Tuesday, June 12, 2007

The Most Incongruous Latin American History Lesson of the Year

While cruising around on the internets today, I checked out what's been going on recently in professional wrestling. Apparently, in what is unquestionably a new storyline (were it real news, you could find it on websites that host, well, real news), owner/CEO/heel Vince McMahon was killed last night in a car bomb. This is, as I said, obviously not true, and is being used to push some new storyline in the near future.

However, what's particularly odd about this story is the history they actually include. Towards the bottom of the story, there is the following paragraph: "This incident [the "carbombing"] is the first of its kind in the U.S. since the assassination of political figure Orlando Letelier in Washington, D.C. in 1976. Sources say that given the nature of the apparent car bombing, under law federal authorities will be called in for a more thorough investigation that would supersede local Pennsylvania authorities."
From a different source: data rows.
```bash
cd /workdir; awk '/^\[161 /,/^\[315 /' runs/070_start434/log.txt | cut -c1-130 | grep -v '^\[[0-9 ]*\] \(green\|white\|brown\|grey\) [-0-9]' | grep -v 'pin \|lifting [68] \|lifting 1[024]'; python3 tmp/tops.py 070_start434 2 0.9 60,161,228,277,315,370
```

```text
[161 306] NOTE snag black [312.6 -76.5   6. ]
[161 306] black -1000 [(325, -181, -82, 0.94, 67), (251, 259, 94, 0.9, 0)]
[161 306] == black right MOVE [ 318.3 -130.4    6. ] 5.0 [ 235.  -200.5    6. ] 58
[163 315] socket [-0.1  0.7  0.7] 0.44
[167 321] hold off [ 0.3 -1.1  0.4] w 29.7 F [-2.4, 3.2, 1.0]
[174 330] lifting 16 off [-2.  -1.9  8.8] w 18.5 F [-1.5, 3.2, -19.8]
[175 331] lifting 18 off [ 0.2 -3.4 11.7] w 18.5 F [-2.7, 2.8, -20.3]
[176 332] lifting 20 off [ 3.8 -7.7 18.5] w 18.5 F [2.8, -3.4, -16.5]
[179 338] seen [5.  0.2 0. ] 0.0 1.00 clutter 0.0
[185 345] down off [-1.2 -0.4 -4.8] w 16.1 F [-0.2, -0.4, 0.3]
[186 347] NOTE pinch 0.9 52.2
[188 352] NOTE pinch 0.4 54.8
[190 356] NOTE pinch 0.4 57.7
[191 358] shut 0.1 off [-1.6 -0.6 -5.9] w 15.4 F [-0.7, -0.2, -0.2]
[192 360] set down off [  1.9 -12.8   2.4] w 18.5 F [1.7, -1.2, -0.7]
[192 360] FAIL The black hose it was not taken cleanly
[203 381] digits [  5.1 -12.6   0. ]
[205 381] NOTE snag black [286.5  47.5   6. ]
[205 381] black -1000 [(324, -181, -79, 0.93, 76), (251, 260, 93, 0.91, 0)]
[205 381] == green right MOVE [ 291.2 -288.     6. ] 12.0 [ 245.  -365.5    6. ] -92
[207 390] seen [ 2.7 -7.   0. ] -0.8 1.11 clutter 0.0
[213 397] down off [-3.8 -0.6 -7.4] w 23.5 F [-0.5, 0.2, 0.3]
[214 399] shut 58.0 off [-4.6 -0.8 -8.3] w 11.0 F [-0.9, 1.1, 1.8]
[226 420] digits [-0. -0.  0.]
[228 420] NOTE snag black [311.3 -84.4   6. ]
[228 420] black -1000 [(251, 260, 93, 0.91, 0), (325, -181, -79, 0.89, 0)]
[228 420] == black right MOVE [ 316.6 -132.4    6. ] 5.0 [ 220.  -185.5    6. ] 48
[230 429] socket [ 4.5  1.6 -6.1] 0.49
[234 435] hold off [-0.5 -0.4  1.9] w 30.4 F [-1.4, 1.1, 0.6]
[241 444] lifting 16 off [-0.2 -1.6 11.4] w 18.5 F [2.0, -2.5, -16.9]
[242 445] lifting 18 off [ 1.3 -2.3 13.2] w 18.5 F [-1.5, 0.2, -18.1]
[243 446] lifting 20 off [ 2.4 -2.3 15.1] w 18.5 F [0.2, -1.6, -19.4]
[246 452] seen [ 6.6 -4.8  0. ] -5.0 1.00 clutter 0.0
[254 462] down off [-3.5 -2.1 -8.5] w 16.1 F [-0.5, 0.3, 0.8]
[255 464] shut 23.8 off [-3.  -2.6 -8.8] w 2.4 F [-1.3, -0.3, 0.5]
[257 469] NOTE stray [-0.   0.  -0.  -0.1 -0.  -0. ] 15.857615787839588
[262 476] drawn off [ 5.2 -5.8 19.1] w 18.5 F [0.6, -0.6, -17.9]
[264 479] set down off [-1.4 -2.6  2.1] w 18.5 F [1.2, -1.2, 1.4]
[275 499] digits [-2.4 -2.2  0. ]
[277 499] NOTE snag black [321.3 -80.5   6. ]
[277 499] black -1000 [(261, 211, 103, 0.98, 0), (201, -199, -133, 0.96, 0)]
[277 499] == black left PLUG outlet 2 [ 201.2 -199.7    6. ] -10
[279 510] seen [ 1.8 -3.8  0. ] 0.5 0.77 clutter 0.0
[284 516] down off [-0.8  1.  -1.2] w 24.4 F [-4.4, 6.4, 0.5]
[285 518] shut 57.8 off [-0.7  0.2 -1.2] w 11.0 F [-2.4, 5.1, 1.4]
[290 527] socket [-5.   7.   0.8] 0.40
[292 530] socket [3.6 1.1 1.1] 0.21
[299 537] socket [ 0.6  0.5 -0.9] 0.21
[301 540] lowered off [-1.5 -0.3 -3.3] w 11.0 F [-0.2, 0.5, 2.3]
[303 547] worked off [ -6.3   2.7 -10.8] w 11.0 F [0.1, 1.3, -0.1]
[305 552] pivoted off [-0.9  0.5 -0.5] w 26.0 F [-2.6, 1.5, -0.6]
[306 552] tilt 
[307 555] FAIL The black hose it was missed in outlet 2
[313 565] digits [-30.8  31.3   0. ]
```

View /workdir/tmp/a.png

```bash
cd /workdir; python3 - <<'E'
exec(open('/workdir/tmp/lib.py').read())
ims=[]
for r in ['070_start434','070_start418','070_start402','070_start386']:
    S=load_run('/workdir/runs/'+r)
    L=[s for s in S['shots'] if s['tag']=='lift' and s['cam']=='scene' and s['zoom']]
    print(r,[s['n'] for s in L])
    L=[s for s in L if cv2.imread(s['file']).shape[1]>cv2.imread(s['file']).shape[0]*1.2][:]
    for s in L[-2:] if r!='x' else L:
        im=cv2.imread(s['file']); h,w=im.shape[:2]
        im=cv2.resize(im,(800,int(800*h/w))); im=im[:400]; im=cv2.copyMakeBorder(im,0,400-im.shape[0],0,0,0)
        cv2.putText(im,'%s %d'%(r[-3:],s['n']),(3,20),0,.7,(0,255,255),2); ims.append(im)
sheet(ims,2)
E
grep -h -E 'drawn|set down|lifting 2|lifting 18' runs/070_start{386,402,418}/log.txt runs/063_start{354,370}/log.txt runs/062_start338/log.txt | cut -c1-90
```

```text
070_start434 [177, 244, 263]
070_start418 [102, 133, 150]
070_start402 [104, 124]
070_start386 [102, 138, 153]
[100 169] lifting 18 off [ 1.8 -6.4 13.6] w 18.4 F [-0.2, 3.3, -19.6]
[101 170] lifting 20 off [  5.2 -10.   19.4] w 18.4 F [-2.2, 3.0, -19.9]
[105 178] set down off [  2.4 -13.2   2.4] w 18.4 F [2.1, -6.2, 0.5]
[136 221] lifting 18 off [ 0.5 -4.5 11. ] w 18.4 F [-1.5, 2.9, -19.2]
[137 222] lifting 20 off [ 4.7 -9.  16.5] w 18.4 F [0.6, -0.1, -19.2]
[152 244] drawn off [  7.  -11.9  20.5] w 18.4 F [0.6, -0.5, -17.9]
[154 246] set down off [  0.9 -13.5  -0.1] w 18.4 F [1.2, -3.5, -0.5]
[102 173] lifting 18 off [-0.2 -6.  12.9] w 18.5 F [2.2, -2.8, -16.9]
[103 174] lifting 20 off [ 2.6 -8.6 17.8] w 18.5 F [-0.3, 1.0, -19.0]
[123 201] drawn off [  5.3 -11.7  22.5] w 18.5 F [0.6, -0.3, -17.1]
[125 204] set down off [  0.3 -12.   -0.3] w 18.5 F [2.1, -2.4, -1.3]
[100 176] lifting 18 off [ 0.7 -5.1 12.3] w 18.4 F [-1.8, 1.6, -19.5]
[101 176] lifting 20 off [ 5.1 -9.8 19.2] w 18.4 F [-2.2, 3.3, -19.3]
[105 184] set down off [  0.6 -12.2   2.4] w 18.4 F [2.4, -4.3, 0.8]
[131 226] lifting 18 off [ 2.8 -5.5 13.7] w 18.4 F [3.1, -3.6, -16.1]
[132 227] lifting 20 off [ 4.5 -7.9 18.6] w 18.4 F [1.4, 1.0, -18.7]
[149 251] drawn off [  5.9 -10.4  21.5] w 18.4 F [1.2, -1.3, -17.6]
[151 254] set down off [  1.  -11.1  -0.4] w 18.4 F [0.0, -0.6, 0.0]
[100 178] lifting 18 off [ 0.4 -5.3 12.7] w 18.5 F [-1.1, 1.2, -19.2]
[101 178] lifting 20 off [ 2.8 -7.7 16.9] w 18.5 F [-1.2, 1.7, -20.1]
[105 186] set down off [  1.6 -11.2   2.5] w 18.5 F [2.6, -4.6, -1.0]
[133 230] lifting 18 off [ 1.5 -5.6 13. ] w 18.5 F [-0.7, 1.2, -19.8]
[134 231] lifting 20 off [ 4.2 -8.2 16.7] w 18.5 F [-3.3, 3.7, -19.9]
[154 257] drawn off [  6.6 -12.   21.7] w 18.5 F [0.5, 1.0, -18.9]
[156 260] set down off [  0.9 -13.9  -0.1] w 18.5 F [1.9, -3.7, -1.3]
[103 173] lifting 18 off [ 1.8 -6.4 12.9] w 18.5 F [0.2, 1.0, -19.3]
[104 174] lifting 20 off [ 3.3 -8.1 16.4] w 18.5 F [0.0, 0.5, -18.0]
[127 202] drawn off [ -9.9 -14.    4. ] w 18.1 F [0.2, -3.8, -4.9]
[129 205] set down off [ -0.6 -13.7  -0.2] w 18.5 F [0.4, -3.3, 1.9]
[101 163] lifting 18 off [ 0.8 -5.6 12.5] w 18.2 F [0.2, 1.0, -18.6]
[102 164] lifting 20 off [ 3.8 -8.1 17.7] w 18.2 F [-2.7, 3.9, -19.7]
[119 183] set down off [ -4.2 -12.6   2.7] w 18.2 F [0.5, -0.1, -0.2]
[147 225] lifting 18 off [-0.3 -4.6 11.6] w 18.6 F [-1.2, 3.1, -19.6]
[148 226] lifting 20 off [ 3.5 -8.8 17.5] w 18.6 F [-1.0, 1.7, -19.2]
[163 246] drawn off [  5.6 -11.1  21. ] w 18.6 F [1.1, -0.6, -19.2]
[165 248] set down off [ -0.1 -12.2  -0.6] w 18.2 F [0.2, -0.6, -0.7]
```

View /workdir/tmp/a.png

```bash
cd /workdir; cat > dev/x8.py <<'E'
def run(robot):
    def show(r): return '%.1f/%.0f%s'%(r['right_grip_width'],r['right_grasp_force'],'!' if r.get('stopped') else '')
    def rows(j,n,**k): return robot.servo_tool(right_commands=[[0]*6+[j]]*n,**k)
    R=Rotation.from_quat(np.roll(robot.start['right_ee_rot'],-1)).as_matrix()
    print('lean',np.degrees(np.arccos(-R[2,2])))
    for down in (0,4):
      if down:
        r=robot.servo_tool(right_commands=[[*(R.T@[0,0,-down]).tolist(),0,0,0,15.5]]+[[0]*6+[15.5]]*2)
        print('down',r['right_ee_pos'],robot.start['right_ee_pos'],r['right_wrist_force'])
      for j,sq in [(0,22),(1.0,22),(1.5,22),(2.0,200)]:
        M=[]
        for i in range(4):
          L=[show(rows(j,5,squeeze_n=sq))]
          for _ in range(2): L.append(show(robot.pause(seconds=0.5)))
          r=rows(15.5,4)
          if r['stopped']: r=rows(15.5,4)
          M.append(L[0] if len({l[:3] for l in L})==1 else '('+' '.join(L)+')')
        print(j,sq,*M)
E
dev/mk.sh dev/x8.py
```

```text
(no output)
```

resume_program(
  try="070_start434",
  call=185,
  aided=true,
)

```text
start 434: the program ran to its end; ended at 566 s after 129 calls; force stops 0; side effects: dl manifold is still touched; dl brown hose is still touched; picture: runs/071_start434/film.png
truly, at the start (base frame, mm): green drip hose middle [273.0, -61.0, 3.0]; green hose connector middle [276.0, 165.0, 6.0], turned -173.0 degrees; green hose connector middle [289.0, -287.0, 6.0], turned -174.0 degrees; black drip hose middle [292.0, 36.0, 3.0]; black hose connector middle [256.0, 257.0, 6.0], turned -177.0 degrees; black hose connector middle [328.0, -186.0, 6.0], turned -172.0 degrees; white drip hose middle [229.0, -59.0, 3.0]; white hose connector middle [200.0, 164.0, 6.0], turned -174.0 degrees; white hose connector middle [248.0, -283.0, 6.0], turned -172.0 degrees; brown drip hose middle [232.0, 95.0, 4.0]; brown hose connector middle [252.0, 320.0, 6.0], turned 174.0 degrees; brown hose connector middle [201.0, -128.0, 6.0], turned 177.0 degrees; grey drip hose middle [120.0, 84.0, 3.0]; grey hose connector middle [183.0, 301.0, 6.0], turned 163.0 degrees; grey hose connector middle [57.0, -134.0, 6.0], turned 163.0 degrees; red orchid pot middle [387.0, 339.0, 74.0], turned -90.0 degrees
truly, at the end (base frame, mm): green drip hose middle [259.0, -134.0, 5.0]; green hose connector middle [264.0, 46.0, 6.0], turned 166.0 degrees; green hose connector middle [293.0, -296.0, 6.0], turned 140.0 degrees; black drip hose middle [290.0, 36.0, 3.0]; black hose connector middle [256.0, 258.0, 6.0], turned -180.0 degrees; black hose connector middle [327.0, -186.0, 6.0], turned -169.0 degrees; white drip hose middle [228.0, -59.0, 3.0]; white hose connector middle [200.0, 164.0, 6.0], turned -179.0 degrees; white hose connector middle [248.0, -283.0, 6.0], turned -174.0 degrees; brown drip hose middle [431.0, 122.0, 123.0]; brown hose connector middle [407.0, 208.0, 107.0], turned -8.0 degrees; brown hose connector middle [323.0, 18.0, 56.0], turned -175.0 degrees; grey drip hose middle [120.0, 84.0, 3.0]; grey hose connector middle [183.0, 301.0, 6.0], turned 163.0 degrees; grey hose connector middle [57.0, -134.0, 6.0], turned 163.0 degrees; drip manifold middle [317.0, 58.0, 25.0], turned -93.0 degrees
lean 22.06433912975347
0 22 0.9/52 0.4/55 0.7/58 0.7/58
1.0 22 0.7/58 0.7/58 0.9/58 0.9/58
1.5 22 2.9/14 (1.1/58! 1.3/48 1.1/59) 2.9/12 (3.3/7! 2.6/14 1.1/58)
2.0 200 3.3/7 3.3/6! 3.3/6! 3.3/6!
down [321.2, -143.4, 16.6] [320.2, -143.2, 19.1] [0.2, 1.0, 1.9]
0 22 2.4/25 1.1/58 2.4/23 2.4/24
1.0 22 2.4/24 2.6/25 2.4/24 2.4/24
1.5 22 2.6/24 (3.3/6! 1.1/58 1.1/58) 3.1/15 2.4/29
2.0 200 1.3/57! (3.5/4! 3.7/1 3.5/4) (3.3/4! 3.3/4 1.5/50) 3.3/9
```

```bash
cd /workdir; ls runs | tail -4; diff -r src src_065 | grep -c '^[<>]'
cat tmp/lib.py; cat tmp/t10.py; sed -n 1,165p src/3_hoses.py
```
To my knowledge, that's actually completely true (if we accept the silliness of the McMahon carbombing). Orlando Letelier died in Washington, D.C. in 1976 when Augusto Pinochet's government had Letelier (who was a vocal critic of Pinochet) blown up, along with his assistant, Ronni Moffitt (her husband was severely wounded but survived).

I could chastise WWE for being offensive in tying together a political victim of an authoritarian state and Vince McMahon, but offensiveness is nothing new for WWE. So instead, I'll actually begrudgingly congratulate them. While McMahon will pop up again soon, the WWE actually not only brought in an actual history lesson to their wrestling audience (that of Letelier); they even got the basic fact of the car-bombing right.